Don't react. Whatever she says, it's nothing you haven't heard before
.

“And I wasn't only worried that if this went on much longer he'd destroy his chances to get into Princeton. I was also worried that if this went on much longer he'd start using again. Recovering heroin addicts are three times more likely to relapse if they're exposed to a high-stress situation, you know.”

It takes every bit of self-control I possess not to show the shock I'm feeling. Recovering
heroin
addicts? Wow. Mom was right. Jamie's problem was major. Heroin isn't some creampuff drug. It's a serious
business one. The kind of drug under whose influence you might do all sorts of things. Out-of-character things. Violent things. “Has he gotten treatment?” I ask.

“We sent him to rehab twice. First to an expensive place in Utah, then to an even more expensive place in California.” She hesitates. “The last time he went, though, was over three years ago. And he never injected the heroin, just snorted it. And as far as I can tell, apart from marijuana, he's been clean since, so maybe I worked myself up over nothing. But, then again . . .” Her voice fades as she continues the argument, one she's clearly had with herself a million times already, in her head.

After a bit she shuts her eyes. Then she picks up the mug, messily gulps down the rest of the shot, wiping the excess on the back of her hand. I consider offering her another but that would imply she's capable of drinking more than one. I force myself to sit still, stay quiet.

“Anyway,” she says, with a sigh, “I told him.”

“When?”

“The night Nica died.”

As casually as I'm able, “After he came back from the tournament in Westerly, right?”

Her face darkens with annoyance. “He got creamed by some little Chinese kid who shouldn't have been able to hold his racket bag. Do you know what that kind of early exit does to your ranking?” She shakes her head at the memory like she's trying to shake it off. Then she says, “James had already gone to bed. We'd had words because, well, because he'd been traveling to New York quite a lot, staying over. He said he was working on a deal with a couple of venture capitalists who specialized in something or other—information technology, I think it was. I don't know. Maybe that's what he was doing. But I felt he'd been away from home too much. And I asked—demanded, really—that he not go in that weekend. I wanted him to spend it with me. He got mad. Took one of my Ambien. Went upstairs.”

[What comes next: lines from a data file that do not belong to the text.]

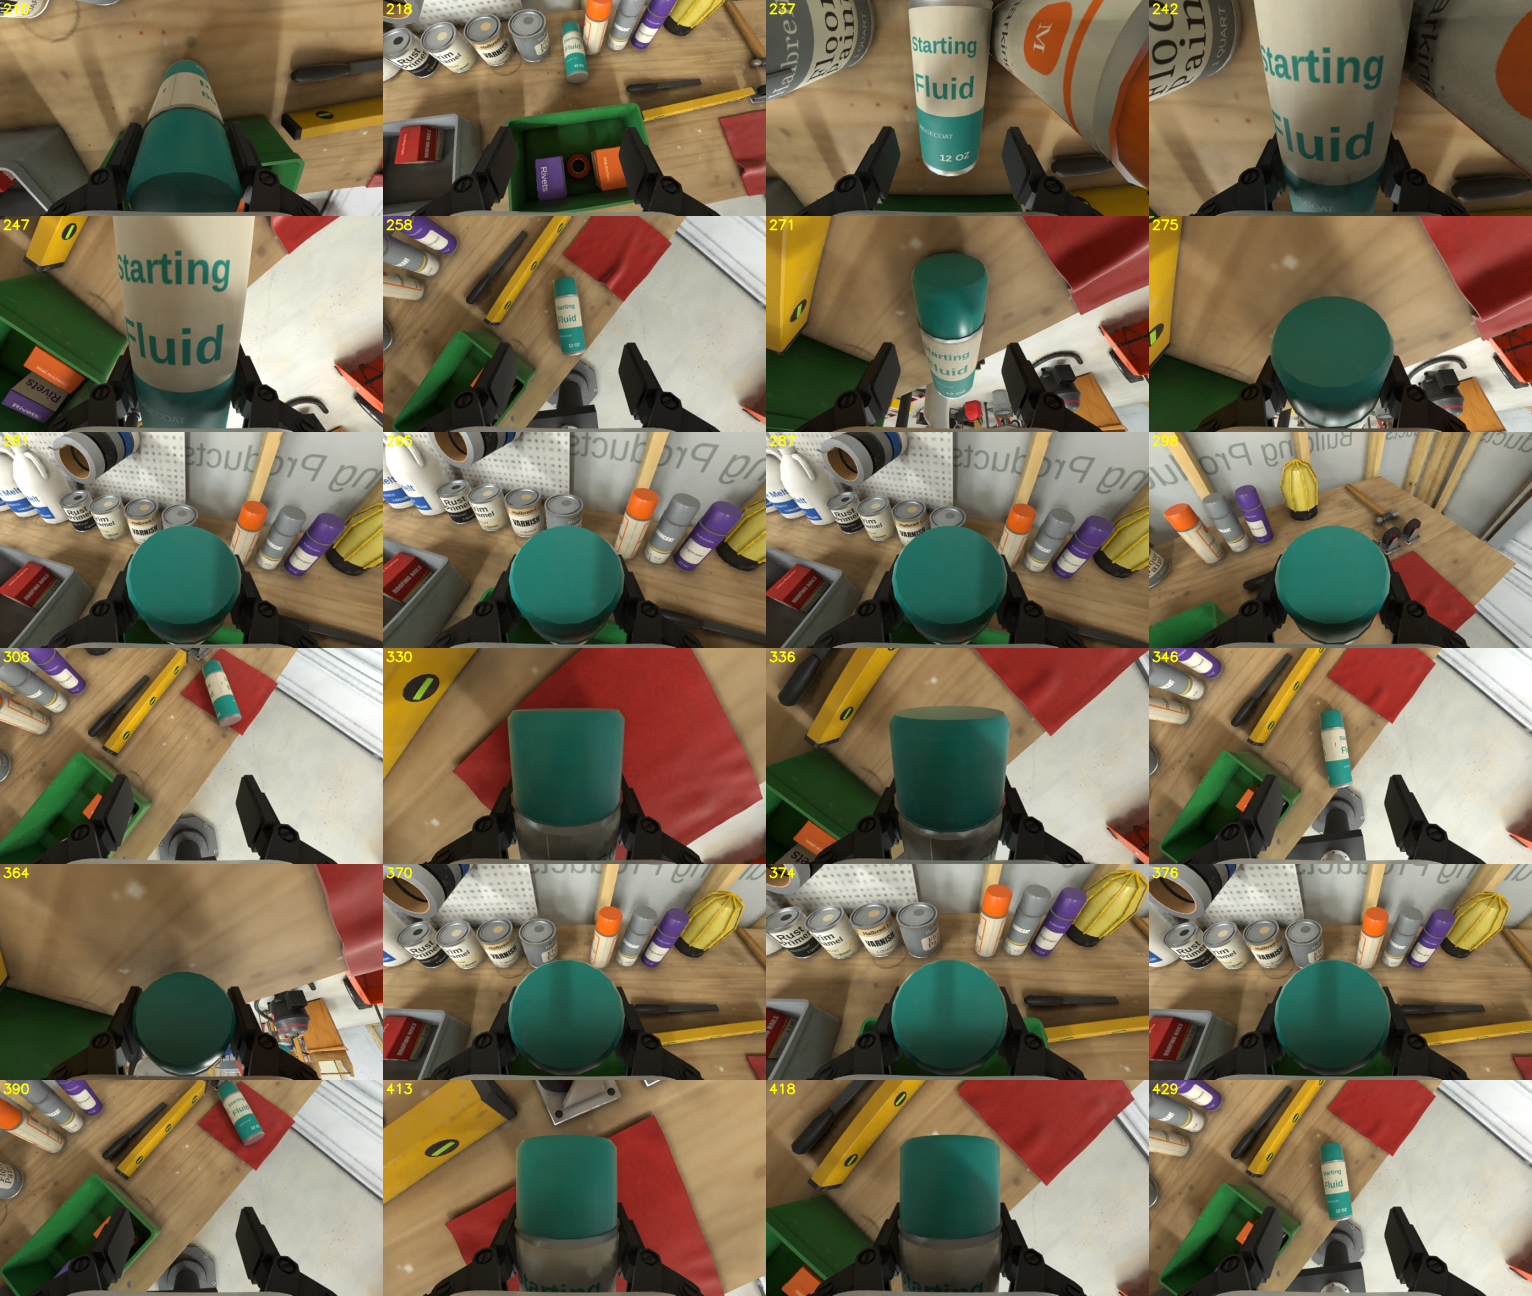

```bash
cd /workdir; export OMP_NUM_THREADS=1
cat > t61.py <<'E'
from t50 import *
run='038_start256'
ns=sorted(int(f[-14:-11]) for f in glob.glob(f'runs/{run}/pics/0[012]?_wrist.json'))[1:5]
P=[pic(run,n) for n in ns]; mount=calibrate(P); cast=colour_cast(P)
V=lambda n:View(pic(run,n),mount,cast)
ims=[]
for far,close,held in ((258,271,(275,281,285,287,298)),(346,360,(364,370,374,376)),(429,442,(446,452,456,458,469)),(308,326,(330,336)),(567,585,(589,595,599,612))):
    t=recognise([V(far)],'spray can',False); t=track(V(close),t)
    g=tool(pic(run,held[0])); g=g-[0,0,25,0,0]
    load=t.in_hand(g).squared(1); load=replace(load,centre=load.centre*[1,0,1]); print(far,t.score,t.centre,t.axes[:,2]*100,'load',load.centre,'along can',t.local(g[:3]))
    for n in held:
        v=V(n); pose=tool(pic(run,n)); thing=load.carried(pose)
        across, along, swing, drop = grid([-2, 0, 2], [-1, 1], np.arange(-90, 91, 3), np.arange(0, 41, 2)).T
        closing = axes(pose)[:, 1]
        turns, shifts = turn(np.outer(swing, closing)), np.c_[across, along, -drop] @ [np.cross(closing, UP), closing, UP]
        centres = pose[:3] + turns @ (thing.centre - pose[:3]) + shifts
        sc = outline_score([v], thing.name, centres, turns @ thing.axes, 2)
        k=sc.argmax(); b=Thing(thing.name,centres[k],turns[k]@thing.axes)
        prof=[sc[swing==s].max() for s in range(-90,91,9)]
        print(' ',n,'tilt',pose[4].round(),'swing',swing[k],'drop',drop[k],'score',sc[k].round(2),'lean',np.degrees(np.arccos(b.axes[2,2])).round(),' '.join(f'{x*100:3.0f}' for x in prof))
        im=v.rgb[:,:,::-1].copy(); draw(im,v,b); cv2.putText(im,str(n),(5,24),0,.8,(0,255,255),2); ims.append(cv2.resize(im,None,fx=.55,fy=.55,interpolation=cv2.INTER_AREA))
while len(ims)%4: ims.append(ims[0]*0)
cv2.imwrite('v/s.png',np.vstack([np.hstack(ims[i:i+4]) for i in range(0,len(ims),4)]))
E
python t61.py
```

So Mr. Amory's alibi holds up. Could be Jamie's does too. Could be Jamie just has a different one than I thought—at home in Avon instead of in a hotel in Westerly. “You didn't go upstairs with Mr. Amory?”

“No, I stayed in the kitchen, drinking coffee until Jamie walked through the door, which I wasn't expecting him to do. I supposed he'd be in Westerly until Sunday's final. But there he was. He sat down in the seat you're sitting in now, as glum as glum could be. And that's when I told him. No leading up to it, no preparing him. I just—wham—let him have it.”

I can imagine the scene: Mrs. Amory half in the bag after a couple mugs of her eighty-proof coffee, furious with her husband for wanting to escape her, furious with herself for loving him too much to allow him to. Enter Jamie, equally depressed and heartbroken, hangdog, as well, from a humiliating loss. The sight must have enraged her, reminded her of her own situation, her own weaknesses, and she just blew her top completely. “How did he take it?” I ask.

Her laugh is bleak. “Not well, surprise, surprise.”

“How not well?”

“He threw that hutch over there.”

I turn to where she's pointing. “It doesn't look damaged.”

“I was able to get it repaired. Not the wineglasses inside, though.”

“What happened to them?”

“Smashed, every single one. Little shards of glass went flying and embedded themselves in my leg. I was scared of the questions they might ask at the hospital so I tweezed them out myself. Didn't do a very good job of it, I'm afraid.” She twitches back the skirt of her robe and holds up her leg. I can see small shiny-looking pink puckers, very faint, in the skin of her calf and ankle.

“What did Jamie do next?”

“He stormed out of the room. A minute later, he stormed out of the house.”

There's opportunity, I think. “He didn't say anything?”